Example: www.jiyukan.de or www.aikido-karlsruhe.de. Same site, seconod is forwarded to first. When you google "Aikido Karlsruhe" the site did not show up on the first page of search results for ages. Until an expert figured how to optimize it.
The anoying thing is:
a) the other search results never had anything to do with "priacticing Aikido in the town Karlsruhe" nor did they have anything to do with martial arts or Karlsruhe but where jsut random search results.
b) If you don't change the content of the page every few weeks it drops from the first page of search results? Why? The teachers are fix, the training times are fix, every information on that page does not change. But we are artificially forced to change it, or people googling for it won't find it.
This fucking site is about one of the 5 only Aikido dojos in the town Karlsruhe and around. As long as no other side has both terms "Aikido" and "Karlsruhe" close together in their content they should not show up at all.
Anyway, as long as ranking gets more and more complex there is a business in boosting/manipulating rankings.
angel'o'sphere
Cost free eBook I read (by iBook/Kobo/Amazon/ObookO/Gutenberg etc.): "The Green Odyssey" by Philip Jose Farmer.
An unoptimized site is the equivalent of Spanglish.

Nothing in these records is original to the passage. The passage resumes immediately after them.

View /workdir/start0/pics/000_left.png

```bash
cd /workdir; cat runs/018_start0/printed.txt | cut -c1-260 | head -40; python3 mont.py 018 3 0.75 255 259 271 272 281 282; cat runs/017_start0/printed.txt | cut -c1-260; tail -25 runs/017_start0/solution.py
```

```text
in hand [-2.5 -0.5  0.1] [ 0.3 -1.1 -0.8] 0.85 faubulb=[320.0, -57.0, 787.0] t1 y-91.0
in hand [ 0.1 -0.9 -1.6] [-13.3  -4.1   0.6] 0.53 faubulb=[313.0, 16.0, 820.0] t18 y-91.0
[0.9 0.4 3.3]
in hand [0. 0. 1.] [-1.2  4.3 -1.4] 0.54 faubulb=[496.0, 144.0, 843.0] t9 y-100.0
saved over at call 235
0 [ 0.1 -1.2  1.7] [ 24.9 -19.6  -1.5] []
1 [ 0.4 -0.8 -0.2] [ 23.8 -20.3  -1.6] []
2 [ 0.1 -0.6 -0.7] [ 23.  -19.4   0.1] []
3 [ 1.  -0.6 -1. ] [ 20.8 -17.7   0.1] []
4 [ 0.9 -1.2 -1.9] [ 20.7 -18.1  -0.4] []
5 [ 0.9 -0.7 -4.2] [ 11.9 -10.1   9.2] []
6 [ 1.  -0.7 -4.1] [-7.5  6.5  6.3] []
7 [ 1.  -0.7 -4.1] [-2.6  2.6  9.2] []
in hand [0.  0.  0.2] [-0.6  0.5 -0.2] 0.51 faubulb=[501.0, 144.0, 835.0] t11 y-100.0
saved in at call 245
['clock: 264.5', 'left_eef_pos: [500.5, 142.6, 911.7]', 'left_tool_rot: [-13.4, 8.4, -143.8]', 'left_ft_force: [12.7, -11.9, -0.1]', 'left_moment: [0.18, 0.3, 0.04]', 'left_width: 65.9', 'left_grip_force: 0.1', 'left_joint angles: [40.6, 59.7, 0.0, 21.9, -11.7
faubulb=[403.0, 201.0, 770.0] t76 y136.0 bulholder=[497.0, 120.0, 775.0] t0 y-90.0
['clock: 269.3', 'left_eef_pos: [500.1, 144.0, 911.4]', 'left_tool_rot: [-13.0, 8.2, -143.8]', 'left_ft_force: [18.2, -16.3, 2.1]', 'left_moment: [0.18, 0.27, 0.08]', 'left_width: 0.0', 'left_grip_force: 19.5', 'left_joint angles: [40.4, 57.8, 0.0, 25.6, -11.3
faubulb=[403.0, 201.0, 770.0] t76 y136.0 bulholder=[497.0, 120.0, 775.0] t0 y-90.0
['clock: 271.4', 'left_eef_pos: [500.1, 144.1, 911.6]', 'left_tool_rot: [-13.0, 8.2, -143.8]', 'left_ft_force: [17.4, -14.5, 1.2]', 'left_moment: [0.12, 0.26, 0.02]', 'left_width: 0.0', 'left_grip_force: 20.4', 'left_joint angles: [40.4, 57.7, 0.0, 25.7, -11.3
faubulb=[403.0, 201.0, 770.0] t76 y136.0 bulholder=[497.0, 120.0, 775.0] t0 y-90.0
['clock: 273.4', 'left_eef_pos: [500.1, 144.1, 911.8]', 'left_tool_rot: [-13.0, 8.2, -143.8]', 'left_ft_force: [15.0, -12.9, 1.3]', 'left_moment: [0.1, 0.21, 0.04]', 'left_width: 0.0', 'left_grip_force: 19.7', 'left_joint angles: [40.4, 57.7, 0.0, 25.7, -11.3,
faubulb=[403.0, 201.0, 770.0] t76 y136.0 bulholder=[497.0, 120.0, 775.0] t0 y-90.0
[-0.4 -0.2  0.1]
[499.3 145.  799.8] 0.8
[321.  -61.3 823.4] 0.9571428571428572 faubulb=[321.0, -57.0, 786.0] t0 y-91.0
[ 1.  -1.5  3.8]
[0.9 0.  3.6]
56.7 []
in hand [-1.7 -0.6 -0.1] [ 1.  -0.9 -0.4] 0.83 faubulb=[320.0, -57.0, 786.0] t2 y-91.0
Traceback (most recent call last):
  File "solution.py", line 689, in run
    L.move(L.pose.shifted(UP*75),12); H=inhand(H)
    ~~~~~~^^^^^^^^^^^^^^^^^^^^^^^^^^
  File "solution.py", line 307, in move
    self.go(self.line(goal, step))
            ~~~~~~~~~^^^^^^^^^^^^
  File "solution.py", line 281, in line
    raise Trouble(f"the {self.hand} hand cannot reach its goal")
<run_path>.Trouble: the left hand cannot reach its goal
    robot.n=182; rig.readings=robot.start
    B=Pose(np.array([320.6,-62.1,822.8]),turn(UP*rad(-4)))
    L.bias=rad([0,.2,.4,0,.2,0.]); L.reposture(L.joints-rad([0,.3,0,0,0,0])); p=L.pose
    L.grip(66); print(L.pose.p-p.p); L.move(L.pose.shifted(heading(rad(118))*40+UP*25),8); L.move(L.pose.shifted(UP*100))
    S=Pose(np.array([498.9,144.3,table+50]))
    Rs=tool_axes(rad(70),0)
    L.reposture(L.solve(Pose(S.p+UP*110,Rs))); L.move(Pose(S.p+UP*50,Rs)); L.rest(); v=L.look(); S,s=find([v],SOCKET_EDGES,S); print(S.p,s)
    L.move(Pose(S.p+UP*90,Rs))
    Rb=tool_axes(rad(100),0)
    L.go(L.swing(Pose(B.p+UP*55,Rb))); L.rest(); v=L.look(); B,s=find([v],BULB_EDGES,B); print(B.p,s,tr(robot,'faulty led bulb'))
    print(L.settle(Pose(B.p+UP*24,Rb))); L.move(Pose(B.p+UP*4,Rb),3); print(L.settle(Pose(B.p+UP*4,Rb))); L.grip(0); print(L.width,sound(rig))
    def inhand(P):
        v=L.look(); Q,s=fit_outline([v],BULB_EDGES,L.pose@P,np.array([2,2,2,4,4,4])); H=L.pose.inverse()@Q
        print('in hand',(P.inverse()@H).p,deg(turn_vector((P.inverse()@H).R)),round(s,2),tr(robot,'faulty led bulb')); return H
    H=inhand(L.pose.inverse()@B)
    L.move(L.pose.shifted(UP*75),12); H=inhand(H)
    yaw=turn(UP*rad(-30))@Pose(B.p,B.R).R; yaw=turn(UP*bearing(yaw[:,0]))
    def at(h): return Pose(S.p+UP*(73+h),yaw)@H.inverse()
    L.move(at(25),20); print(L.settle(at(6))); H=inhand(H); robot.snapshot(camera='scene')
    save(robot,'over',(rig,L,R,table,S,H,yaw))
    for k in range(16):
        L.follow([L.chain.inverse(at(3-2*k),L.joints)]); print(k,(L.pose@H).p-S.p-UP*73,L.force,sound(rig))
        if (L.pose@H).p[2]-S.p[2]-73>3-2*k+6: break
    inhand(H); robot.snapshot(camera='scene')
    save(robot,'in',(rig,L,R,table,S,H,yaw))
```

Yes, it's written in a way the audience can understand, but it isn't written with proper Spanish grammar. So, going through a site and making all the verbs and nouns agree and removing all of the slang is really all optimization is:
-make it valid HTML
-add your metatags
-link to other valid sources of similar data
-get them to link to you
-add yourself to http://dmoz.org/
While, yes, I admit that the skill is in getting the site to be standards compliant while not breaking the design, and in knowing how to write the best metatags, anyone offering anything more than that might as well be selling the Brooklyn Bridge.